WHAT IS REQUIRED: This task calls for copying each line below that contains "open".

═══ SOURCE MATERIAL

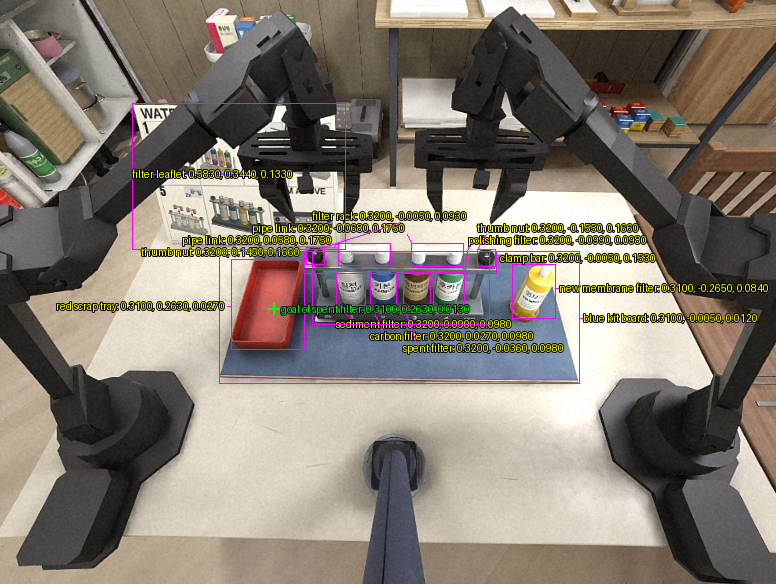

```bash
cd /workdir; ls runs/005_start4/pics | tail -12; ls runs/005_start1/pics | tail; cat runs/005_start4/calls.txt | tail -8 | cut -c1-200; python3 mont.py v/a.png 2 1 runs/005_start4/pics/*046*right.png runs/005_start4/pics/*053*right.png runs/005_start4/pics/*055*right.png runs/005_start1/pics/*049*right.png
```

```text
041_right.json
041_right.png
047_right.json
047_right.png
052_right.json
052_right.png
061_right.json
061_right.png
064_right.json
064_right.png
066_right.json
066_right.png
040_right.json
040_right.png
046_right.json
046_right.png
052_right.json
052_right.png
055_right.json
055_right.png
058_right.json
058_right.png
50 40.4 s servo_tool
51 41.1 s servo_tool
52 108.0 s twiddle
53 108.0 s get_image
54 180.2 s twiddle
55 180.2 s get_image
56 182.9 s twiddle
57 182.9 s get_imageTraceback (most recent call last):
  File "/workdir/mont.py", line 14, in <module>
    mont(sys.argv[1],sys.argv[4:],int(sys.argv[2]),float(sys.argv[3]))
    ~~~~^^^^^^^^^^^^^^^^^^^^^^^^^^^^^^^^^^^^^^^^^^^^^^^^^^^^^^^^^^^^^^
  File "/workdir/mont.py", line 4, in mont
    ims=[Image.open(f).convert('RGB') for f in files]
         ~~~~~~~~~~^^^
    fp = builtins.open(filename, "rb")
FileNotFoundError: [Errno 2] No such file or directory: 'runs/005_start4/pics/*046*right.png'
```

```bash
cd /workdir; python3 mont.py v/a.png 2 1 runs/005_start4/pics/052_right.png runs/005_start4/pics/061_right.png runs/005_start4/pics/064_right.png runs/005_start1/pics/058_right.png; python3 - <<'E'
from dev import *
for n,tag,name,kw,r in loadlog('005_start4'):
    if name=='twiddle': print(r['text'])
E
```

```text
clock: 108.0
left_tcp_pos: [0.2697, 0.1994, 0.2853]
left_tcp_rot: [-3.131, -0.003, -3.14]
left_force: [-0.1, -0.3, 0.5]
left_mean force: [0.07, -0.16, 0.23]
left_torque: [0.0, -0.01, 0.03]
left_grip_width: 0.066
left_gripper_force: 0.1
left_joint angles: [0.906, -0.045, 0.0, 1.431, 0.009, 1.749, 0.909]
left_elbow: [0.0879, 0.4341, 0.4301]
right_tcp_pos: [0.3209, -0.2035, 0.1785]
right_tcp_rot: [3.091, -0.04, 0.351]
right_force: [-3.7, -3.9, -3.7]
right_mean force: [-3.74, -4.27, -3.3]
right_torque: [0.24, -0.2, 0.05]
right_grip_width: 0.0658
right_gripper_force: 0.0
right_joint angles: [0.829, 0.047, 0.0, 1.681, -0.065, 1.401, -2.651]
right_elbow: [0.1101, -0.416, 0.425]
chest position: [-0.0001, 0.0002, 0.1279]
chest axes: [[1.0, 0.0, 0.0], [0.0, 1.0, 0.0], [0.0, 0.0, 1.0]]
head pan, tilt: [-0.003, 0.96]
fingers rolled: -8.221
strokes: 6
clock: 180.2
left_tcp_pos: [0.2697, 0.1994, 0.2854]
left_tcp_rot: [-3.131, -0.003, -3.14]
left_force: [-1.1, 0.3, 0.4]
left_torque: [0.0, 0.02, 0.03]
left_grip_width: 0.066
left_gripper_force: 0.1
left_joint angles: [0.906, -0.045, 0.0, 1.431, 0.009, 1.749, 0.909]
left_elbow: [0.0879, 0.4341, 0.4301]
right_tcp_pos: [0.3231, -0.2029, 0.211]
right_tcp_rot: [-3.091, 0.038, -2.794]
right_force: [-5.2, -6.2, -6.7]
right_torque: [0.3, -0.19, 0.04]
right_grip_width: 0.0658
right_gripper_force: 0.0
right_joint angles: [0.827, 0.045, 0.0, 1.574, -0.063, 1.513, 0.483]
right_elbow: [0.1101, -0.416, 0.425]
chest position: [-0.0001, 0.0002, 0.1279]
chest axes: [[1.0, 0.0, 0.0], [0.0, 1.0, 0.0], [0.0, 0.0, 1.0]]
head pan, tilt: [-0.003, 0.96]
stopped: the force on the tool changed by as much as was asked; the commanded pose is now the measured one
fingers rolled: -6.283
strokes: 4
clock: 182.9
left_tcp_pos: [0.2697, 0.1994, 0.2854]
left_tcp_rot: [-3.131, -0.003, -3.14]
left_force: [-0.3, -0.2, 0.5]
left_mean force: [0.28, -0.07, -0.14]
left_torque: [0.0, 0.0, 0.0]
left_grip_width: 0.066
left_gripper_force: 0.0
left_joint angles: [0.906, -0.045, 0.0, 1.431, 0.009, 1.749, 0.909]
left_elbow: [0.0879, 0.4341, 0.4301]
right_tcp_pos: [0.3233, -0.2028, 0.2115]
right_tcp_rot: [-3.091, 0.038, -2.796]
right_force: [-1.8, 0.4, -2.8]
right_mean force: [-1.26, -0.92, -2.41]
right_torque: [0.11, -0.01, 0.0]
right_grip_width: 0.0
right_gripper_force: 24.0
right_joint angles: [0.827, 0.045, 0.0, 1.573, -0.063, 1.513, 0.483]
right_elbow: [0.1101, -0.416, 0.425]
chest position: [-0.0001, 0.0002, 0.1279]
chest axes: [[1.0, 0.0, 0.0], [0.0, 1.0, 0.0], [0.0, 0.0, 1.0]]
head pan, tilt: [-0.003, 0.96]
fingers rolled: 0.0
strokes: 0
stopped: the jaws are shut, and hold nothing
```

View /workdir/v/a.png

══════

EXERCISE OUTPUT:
    ims=[Image.open(f).convert('RGB') for f in files]
    fp = builtins.open(filename, "rb")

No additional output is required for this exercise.